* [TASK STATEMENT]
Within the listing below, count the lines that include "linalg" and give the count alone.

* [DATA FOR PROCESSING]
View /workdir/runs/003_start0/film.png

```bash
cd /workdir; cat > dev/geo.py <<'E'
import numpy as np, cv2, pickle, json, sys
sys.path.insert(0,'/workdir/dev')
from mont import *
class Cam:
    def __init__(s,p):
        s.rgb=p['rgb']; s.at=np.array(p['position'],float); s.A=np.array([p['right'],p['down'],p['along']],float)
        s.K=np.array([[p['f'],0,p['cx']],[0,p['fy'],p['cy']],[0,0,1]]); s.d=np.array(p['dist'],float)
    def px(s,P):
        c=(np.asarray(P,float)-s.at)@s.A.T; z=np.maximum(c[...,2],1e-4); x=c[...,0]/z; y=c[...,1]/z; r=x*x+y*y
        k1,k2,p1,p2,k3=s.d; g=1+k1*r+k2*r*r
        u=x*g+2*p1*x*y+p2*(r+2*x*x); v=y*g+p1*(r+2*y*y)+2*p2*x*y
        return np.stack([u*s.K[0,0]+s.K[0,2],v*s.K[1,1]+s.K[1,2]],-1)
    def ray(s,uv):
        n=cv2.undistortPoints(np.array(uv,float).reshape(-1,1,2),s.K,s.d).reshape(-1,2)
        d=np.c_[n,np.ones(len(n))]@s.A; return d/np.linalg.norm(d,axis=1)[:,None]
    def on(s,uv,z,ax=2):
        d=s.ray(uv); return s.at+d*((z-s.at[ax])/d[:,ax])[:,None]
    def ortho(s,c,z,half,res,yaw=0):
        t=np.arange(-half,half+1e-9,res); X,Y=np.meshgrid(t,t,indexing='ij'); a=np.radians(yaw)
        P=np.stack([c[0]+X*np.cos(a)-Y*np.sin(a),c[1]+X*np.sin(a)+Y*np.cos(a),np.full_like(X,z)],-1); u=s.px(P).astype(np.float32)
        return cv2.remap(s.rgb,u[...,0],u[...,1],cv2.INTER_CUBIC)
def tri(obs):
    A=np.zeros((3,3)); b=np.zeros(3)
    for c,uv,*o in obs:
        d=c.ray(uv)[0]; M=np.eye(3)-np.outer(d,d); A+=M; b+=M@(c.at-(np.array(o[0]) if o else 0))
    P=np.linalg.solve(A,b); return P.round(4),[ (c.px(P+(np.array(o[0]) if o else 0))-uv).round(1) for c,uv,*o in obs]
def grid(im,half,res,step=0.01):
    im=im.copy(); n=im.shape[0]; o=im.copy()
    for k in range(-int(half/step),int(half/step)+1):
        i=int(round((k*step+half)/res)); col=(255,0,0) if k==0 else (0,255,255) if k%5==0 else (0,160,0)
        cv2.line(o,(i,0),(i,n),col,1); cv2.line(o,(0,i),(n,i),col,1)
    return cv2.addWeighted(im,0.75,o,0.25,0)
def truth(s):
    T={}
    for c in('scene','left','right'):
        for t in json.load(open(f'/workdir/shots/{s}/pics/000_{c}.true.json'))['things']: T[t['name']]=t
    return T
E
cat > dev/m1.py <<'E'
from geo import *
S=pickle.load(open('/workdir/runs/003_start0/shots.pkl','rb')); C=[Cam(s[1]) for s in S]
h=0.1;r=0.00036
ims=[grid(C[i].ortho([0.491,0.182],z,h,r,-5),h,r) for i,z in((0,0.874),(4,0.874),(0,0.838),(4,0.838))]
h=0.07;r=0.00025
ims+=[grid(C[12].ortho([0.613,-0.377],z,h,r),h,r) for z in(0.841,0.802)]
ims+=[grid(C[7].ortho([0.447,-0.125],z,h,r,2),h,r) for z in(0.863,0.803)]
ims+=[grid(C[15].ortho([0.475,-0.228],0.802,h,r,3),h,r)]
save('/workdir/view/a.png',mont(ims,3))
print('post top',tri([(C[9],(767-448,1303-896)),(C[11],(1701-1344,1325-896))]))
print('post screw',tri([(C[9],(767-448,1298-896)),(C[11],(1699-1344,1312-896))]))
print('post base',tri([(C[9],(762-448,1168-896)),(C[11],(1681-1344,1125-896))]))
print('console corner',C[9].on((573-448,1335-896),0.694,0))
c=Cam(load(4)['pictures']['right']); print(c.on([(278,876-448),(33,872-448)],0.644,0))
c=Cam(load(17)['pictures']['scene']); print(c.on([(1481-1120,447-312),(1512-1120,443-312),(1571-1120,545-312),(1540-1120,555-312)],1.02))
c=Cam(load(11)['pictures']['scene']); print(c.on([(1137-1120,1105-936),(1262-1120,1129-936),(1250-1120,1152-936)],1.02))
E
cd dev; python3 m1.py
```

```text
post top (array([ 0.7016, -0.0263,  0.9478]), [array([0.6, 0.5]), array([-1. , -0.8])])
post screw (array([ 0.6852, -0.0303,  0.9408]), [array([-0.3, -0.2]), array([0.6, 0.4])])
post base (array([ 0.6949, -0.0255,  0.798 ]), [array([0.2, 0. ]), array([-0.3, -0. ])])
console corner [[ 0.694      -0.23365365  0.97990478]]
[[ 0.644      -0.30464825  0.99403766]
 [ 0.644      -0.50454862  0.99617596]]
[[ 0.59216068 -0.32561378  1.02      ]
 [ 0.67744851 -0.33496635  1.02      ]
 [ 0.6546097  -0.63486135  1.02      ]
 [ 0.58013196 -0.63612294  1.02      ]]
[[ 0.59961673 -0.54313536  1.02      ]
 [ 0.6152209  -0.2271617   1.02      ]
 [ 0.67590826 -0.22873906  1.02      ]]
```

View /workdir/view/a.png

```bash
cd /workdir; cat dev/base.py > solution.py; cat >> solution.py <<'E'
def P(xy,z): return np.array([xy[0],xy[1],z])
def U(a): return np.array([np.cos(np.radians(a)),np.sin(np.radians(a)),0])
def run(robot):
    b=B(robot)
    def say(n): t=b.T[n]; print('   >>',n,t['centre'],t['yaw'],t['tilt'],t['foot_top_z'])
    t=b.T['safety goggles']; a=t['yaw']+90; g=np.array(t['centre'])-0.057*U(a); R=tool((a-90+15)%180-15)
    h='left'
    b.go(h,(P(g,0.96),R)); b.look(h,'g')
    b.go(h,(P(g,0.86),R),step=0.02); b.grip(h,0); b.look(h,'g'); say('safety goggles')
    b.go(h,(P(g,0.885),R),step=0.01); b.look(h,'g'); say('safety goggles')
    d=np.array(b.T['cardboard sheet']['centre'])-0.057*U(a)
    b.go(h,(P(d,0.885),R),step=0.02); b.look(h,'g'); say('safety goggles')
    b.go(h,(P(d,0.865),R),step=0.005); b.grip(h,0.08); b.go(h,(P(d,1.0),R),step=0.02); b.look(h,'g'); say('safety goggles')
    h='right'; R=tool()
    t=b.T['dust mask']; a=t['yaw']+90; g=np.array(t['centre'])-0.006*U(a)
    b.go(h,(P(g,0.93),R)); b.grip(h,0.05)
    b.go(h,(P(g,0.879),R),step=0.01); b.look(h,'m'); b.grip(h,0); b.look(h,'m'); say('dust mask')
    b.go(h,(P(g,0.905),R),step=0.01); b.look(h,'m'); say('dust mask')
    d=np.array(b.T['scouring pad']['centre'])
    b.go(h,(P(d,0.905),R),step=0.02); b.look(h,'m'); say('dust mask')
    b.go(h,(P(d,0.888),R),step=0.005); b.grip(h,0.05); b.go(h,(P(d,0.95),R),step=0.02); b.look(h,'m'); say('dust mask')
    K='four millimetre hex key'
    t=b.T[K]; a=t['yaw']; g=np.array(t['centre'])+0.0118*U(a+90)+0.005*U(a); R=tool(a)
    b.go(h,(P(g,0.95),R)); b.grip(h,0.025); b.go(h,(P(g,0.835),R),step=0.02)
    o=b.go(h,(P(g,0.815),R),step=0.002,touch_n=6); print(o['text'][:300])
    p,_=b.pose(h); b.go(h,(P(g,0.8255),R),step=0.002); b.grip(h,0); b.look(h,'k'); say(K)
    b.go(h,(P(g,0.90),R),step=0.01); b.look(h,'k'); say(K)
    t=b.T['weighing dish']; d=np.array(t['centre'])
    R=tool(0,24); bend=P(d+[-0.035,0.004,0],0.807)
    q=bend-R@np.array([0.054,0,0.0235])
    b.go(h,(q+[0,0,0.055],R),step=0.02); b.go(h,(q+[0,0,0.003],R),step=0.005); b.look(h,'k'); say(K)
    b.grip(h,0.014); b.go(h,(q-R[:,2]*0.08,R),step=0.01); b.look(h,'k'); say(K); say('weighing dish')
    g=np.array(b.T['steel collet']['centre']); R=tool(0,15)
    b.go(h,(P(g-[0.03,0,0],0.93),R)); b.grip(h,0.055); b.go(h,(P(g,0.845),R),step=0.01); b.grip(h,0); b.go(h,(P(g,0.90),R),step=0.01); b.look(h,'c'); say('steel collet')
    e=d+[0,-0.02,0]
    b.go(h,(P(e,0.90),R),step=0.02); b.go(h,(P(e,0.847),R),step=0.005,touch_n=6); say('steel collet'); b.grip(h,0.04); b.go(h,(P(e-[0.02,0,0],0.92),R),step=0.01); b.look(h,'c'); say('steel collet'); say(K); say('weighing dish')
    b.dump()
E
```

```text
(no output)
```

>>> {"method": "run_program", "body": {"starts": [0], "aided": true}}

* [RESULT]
2